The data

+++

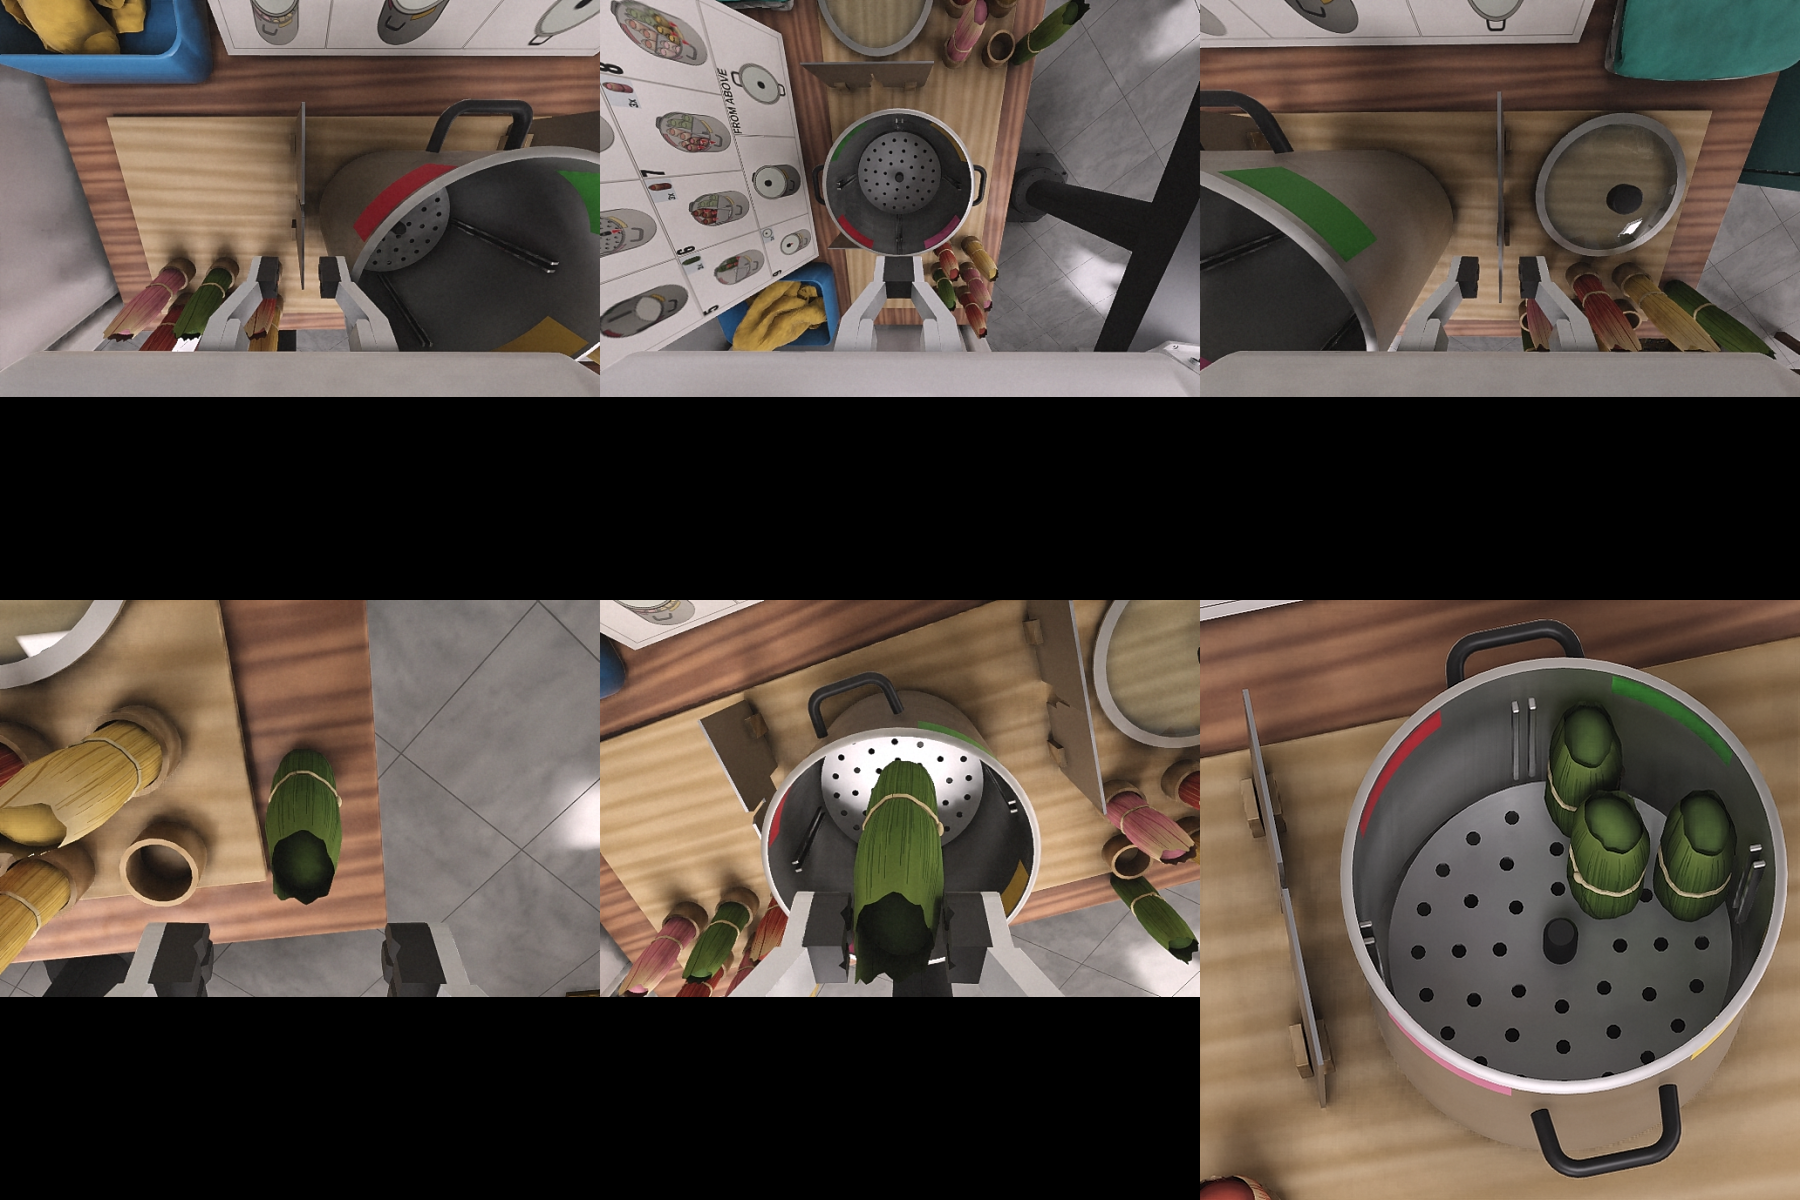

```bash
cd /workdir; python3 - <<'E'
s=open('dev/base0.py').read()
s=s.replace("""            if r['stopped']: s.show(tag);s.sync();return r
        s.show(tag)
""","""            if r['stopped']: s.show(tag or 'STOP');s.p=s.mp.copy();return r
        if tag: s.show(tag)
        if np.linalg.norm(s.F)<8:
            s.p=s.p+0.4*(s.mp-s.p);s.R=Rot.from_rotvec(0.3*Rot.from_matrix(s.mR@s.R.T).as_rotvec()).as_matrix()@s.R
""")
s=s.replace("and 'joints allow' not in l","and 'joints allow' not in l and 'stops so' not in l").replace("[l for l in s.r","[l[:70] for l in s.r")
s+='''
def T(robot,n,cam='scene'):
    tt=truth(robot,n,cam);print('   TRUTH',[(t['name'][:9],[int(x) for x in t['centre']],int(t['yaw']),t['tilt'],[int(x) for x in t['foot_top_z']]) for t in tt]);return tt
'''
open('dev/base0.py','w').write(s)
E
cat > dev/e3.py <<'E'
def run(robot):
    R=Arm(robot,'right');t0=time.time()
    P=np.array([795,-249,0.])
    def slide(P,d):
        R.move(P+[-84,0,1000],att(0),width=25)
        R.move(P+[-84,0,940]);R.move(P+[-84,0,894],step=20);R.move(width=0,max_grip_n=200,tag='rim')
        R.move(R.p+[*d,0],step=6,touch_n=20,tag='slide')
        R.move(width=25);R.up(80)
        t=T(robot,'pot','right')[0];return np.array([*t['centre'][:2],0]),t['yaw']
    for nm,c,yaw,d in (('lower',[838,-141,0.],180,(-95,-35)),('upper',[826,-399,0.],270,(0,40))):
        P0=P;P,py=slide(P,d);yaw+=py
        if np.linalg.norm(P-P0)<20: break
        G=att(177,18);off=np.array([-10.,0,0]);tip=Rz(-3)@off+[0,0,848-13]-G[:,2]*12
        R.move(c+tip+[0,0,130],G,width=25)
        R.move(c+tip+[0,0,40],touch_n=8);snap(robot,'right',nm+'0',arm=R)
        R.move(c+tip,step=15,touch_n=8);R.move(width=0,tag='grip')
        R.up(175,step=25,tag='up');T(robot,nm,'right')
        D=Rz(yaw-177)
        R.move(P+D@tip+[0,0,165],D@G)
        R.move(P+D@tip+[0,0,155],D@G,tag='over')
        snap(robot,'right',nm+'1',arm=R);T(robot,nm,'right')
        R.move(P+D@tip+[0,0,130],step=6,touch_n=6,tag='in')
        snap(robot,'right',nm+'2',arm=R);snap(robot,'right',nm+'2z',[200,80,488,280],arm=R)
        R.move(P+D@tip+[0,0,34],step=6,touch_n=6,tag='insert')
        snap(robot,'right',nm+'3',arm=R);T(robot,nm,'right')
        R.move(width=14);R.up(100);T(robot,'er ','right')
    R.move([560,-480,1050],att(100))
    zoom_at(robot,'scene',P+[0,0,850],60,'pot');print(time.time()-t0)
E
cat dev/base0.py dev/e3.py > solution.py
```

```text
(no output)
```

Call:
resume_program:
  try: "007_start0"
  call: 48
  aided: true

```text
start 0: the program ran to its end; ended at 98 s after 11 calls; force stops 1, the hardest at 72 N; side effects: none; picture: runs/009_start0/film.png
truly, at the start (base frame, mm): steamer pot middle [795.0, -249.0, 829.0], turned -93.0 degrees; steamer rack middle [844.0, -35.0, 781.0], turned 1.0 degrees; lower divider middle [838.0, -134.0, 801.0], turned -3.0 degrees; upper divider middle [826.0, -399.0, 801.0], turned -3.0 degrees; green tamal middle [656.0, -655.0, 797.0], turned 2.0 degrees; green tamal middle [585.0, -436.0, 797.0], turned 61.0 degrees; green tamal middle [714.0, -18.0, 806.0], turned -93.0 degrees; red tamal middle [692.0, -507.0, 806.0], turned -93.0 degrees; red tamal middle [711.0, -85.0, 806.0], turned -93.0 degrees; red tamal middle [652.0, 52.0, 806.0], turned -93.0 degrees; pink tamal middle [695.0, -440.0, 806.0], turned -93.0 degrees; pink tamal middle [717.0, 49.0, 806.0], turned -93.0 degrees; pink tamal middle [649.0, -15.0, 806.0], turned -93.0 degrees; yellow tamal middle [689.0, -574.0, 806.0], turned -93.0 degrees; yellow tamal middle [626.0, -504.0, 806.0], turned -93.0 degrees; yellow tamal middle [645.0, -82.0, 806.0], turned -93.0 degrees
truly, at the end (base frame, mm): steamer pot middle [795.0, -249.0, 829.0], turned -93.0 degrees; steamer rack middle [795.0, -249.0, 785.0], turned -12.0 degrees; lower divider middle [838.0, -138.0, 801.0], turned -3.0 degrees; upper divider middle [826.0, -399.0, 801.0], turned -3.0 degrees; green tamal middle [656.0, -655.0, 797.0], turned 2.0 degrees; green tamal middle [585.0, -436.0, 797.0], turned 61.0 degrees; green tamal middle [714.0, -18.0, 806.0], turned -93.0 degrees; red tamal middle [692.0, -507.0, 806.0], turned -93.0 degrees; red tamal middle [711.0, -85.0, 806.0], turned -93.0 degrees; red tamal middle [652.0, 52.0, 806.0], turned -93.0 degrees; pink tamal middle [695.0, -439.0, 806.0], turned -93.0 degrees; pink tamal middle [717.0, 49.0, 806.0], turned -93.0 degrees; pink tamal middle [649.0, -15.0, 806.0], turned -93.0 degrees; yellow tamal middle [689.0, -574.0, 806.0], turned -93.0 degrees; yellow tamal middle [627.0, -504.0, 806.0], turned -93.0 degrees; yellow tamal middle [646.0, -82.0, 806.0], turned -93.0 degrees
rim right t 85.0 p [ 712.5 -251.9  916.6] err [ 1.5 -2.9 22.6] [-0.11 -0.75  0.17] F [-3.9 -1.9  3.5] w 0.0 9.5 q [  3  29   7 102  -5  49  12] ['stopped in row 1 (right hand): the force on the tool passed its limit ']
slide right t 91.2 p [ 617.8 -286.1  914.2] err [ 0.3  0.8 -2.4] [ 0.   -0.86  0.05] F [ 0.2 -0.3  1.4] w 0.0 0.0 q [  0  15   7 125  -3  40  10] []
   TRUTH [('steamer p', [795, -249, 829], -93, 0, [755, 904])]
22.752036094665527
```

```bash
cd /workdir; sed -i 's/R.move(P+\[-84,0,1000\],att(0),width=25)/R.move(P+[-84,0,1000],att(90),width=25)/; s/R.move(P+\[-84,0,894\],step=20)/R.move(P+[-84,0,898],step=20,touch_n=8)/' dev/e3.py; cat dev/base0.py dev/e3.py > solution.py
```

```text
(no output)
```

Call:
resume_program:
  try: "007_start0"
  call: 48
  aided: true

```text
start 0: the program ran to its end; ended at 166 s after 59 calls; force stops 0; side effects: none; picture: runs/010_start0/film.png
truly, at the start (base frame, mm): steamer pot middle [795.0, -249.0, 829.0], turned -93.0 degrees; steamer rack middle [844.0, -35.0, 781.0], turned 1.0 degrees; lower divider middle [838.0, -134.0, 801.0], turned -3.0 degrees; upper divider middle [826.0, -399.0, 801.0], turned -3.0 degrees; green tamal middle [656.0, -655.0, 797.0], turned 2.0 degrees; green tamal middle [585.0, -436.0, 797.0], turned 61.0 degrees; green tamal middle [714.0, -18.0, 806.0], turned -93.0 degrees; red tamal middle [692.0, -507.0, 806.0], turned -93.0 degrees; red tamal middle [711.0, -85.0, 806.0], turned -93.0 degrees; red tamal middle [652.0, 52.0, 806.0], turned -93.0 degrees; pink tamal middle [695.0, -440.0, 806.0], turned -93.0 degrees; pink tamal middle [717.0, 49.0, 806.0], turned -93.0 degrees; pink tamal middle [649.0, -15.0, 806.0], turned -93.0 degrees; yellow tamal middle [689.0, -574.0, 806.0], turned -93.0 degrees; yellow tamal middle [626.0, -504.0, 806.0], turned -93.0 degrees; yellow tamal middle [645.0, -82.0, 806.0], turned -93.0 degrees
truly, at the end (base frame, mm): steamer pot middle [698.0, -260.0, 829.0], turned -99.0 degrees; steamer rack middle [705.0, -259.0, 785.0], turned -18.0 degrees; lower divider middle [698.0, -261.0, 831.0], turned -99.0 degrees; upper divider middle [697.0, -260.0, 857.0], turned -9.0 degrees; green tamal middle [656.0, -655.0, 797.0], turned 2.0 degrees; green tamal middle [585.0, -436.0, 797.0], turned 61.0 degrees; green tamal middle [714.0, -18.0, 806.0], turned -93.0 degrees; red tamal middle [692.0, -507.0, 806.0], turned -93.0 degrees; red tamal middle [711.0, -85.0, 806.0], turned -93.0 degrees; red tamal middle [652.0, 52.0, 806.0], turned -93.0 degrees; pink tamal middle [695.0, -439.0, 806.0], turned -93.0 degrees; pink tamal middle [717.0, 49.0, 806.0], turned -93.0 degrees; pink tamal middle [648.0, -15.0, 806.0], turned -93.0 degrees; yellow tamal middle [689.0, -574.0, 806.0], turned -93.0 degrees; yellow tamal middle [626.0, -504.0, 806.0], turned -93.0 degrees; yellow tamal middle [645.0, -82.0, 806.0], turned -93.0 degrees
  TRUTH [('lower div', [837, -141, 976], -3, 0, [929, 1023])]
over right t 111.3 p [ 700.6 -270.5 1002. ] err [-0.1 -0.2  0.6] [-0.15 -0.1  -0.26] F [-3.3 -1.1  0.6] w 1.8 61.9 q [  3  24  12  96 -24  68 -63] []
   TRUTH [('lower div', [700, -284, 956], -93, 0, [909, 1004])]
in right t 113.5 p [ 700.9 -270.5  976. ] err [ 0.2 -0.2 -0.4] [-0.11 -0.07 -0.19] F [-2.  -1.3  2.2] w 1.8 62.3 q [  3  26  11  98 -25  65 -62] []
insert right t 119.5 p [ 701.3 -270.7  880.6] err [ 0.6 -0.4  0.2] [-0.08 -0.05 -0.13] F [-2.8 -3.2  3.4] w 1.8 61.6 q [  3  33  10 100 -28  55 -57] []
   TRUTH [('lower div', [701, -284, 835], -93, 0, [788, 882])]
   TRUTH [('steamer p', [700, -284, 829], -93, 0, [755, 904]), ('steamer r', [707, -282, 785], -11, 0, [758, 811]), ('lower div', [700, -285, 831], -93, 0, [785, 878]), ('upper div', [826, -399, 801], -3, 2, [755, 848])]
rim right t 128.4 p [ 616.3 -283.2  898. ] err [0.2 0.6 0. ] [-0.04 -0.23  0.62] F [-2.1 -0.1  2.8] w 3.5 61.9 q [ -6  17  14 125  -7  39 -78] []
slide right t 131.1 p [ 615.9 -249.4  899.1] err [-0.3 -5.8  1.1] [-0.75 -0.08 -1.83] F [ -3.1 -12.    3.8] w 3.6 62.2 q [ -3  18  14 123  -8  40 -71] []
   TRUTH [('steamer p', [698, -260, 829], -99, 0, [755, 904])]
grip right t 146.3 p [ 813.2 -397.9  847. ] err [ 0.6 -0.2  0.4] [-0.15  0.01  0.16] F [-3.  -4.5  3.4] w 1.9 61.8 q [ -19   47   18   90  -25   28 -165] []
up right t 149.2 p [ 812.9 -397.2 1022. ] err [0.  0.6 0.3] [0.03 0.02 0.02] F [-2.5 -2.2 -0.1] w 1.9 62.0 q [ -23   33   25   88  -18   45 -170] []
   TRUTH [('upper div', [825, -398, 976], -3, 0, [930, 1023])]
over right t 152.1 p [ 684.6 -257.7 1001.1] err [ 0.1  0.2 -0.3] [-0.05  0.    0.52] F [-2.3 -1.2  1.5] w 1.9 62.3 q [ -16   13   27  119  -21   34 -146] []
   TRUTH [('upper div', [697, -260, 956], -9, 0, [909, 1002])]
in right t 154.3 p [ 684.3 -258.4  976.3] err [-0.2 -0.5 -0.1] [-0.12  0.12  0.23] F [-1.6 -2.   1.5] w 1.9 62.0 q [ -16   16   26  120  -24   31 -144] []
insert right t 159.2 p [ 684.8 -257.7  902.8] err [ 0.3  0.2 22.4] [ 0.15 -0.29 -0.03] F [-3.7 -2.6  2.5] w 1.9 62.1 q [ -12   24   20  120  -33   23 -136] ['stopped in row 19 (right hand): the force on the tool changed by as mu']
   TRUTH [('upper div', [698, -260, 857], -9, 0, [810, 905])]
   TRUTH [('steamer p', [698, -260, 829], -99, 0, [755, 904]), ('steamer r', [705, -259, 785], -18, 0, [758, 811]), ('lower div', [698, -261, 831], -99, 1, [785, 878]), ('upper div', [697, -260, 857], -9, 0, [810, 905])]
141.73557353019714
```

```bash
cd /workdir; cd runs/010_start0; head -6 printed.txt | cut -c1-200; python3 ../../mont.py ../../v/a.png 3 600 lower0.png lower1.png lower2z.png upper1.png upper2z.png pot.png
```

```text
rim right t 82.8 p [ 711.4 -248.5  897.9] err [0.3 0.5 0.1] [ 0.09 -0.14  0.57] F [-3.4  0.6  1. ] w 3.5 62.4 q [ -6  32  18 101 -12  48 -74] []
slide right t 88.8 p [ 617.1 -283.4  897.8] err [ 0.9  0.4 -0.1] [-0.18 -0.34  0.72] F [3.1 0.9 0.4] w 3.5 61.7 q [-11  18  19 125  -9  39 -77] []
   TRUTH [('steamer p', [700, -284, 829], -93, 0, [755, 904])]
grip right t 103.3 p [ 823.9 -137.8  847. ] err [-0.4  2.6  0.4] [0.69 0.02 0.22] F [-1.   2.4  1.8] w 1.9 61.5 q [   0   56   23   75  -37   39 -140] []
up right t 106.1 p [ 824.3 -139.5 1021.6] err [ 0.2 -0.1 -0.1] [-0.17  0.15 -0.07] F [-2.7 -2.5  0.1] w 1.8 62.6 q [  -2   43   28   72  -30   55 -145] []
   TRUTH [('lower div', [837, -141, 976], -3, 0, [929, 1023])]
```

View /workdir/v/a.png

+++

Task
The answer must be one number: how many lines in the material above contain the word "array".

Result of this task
3